奧迪姆的臉色變得更加陰沉,「你是來接手的?」
「不是我。」馬斯洛目光平靜,「只是如果還有商機,紡織廠不會放棄。」
「別說得這麼好聽。」奧迪姆厭惡地擺擺手,「你們這些人,從來都只關心錢。老頭子還沒死透,你們就盯上這地方了。」
「那你呢?」馬斯洛語調仍然平淡,「你真的打算什麼都不做,就這麼等著?」
奧迪姆沒有立刻回答。他的眼神在酒瓶與馬斯洛之間游移了一會兒,最後,他再次拿起瓶子,狠狠地灌了一口。

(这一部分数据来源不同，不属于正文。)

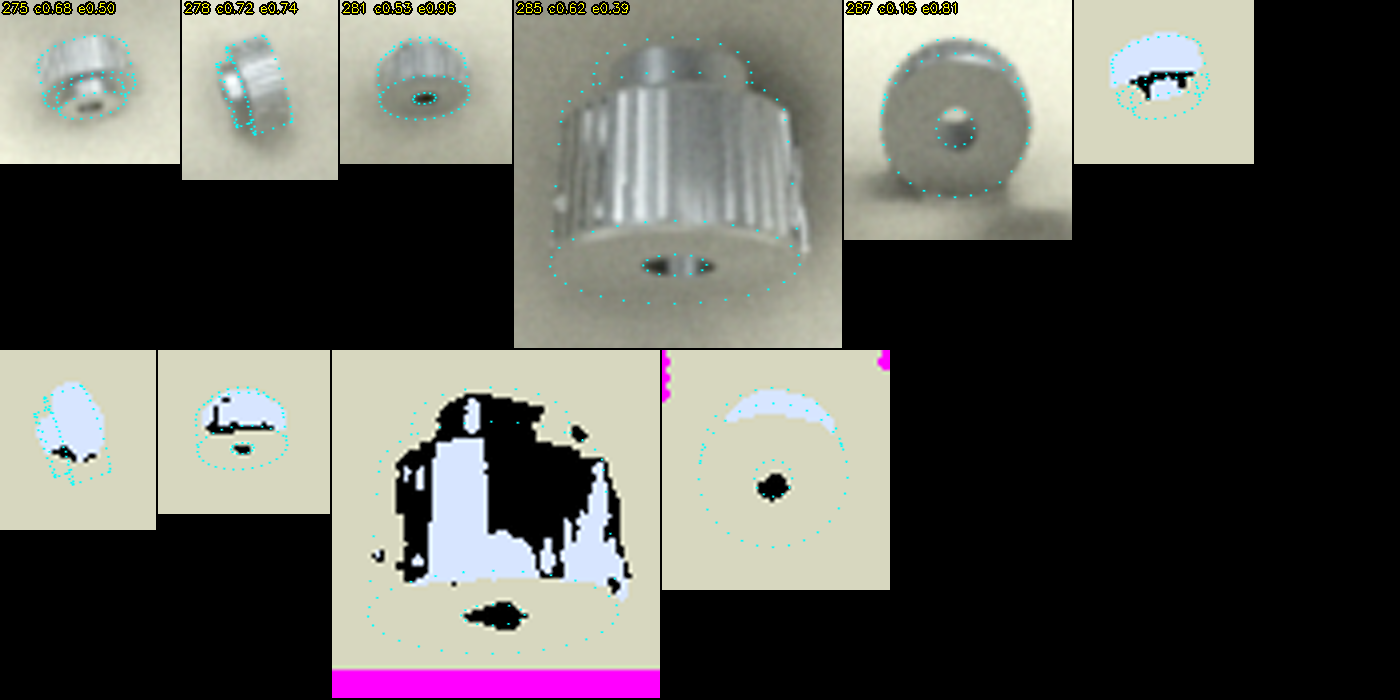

「你們這些傢伙,擺明了就是要保險金吧?」他瞇起眼睛,語氣裡透出醉意與惡意的混合,「去吃屎吧!你們這群吸人血的蒼蠅!這裡已經沒有你們想要的東西了。」
馬斯洛臉色一沉,「其實你很開心吧?你覺得老頭有這樣的結果,完全是他的報應。」
奧迪姆的眼神忽然變了,他的笑意淡去,嘴角微微抽搐了一下。他沒有回答,只有那雙酒後泛紅的眼睛盯著馬斯洛,像是某種被驚擾的猛獸,露出殺意的獠牙。
「滾。」他最後吐出這個字,聲音低沉而危險。
馬斯洛點頭致意,他起身輕輕整了整衣襬,轉身走向門口。然而,在推門之前,他的視線被一道半掩的門縫吸引住了。
門後透出的光幽暗微弱,像死灰未滅的燭火。馬斯洛停在門前,指尖懸在門板上方,胸口湧起一種無名的不安,彷彿夢魘的殘影在腦海深處蠢動。
門後,傳來呢喃。
「奧莉……對不起……奧莉……」
聲音低沉模糊,像湖水吞噬了語句,時隱時現,帶著某種詛咒般的韻律。他推開門,燭光在黑暗中抖動,投下扭曲的影子。
牆上掛著褪色的掛毯,獸角與黑影的圖案模糊不清。幾尊雕像散落四周,長柄鐮刀高舉,鬃毛覆面的臉孔,眼窩空洞,像是等待召喚。這些形象,他在夢裡見過,在儀式的幻覺裡見過,在不該存在於現實世界的地方見過。
里比多蜷縮在地,骨瘦如柴,雙手緊抱膝蓋,嘴唇微微顫動,不斷低喃著無人能解的詞句,聲音像濃霧中的絮語,微弱卻無法驅散。
馬斯洛靜靜地後退,輕輕闔上門。
門外,奧迪姆仍在喝酒,燈光依舊昏黃。但他知道,這屋內燃燒的,遠不止是一場火災的餘燼。